Most of the time Ned’s grandparents used kerosene lamps instead of electricity, and the wood stove was used for cooking and heating the bath water. The drinking water and bath water was brought in with buckets from the spring house.

They had an outhouse with the Sears Catalog. I fired my first shotgun at the side of the outhouse with my grandfather. One of my grandmother Addie’s favorite expressions when someone was a little off-center was, "He’s crazier than a [expletive] house rat!"

That was about the only bad word my grandma Holden would ever utter, and it was spot-on for someone who did a really dumb thing.

It was her remedies that made me well, that I endured without question, because it was my grandma, and she knew what was best for me when I was busted up, in pain, covered with poison ivy or had an embedded cedar splinter in my palm.

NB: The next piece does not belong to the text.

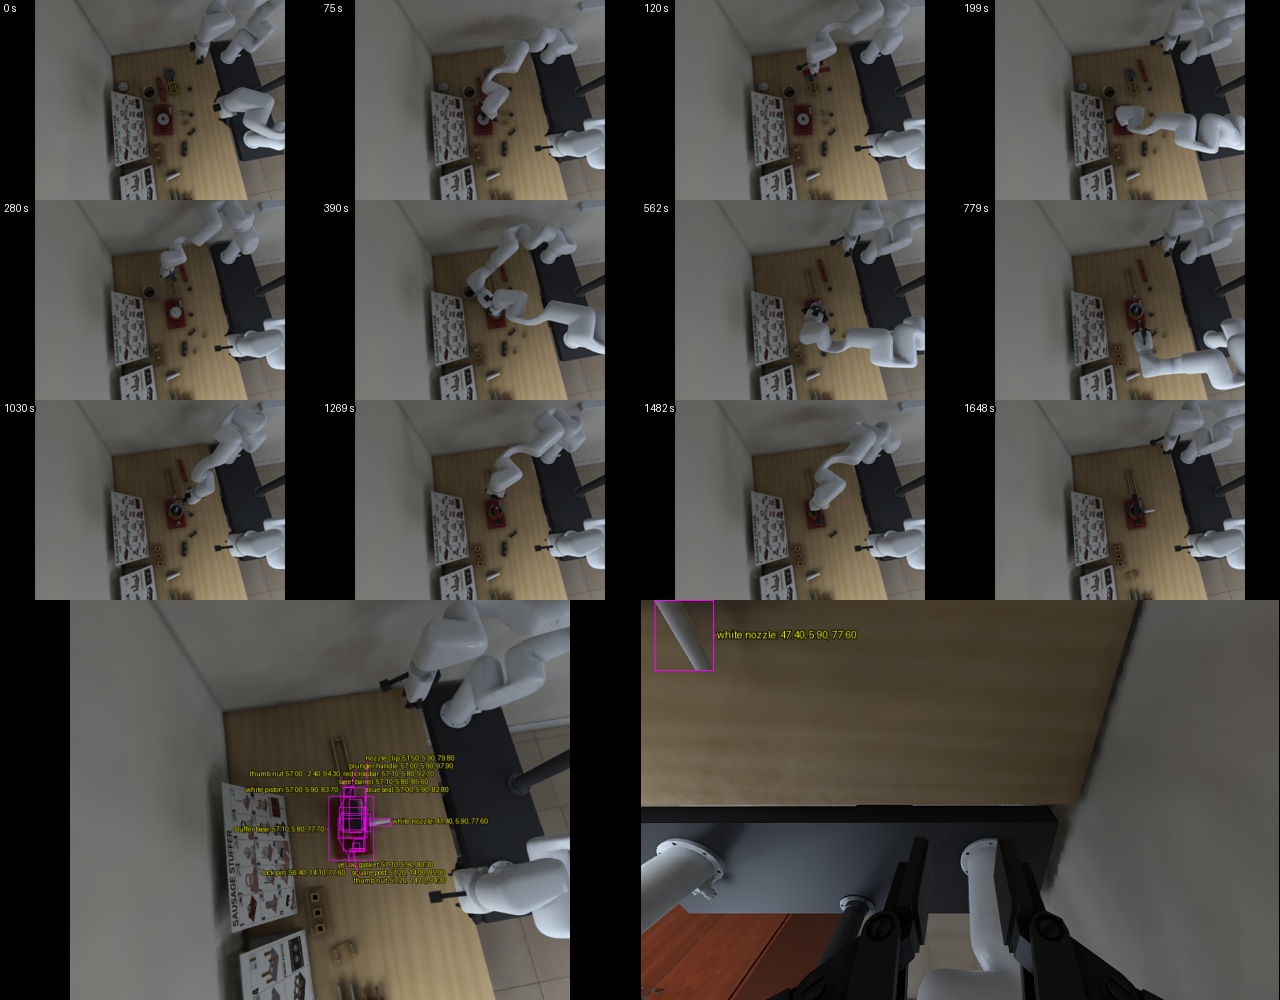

She taught me to sterilize a needle, probe out the splinter if I could, and if I didn’t get all of it, then the Iodex was packed on the injured area, and a band-aid put on for at least 24 hours. More often than not it was longer, and when the band-aid came off, there in the gauze was the remains of the splinter ... to me it was amazing.

Thus, as I grew up and on my own, there was a jar of Iodex in the drawer, along with the needle, straight pins, band-aids, gauze, rubbing alcohol, peroxide and witch hazel.

To this day, I rely on my own advice and treatment if possible. For the really bad mishaps, I’ll give in and take a trip to "Doc In A Box," AKA .

There was the time I was up on the tractor and not paying attention to the branch coming my way. When I reached out to move it quickly, my hand took a slash from the branch. But sooner or later the ointments are laid on, and along with time, the cuts and assorted mishaps heal.

Taking care of myself the old-fashioned way is just the way I was raised. In the back of my mind, there’s Addie Norris Holden telling me not to be afraid, stay calm and do the right thing.